I am not alone in my conviction that the poems I care about can offer a path to the good life. In recent years, books prescribing literary or philosophical figures as guides have proliferated, a genre unto themselves. Consider Alain de Botton’s How Proust Can Change Your Life, William Braxton Irvine’s A Guide to the Good Life: The Ancient Art of Stoic Joy, or Sarah Bakewell’s How to Live, or a Life of Montaigne in One Question and Twenty Attempts at an Answer. John Kaag’s Hiking with Nietzsche: On Becoming Who You Are and Sick Souls, Healthy Minds: How William James Can Save Your Life blend analysis with memoir, as do the bibliomemoirs My Life in Middlemarch and A Jane Austen Education: How Six Novels Taught Me About Love, Friendship, and the Things that Really Matter, by Rebecca Mead and William Deresiewicz, respectively. Whether about philosophers or fiction writers, these books share the belief that reading has ethical import. To those inclined to read purely for pleasure, they say that reading can matter. To those trained in the hermeneutics of suspicion, they remind us that we can come to literature in more than one posture, for more than one reason. The practice of bibliotherapy, in which a therapist or teacher and her patients or students discuss fiction in order to provide therapeutic benefit, relies on the possibility that literature can heal. Writing about her experience with bibliotherapy in the New Yorker, Ceridwen Dovey asserts, “In a secular age, I suspect that reading fiction is one of the few remaining paths to transcendence, that elusive state in which the distance between the self and the universe shrinks. Reading fiction makes me lose all sense of self, but at the same time makes me feel most uniquely myself.” Dovey’s observation, which strikes me as Romantic in its own right, aligns with pedagogical currents in the scholarship of teaching and learning that underscore the importance of being “human first, professor second,” so that, in turn, it is our students’ uniqueness, their individual interests and needs, that drives our pedagogies (Davidson).
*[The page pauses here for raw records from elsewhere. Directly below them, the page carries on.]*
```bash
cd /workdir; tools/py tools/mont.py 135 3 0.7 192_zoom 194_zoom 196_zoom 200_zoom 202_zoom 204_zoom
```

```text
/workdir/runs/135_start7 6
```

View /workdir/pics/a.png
Still, the question remains, as it always does, of how to embody and transmit these convictions, however deeply held, in the classroom. Tell your students that a bunch of poems have the potential to change their lives, and you’ll be met with skepticism, at best. For me, the answer doesn’t lie in any set of best practices, hacks, or tips. Instead, it comes down to modeling. Spend 16 weeks making plain what the literature means to you, giving the students opportunities to internalize and repurpose the ideas they encounter, and it will likely come to mean something to them, too. What I feel most proud of when I reflect on my own teaching British and American Romanticisms is not any particular technique or assignment. It’s that my students and I created a space where it was okay to take things personally. That in itself is an innovation.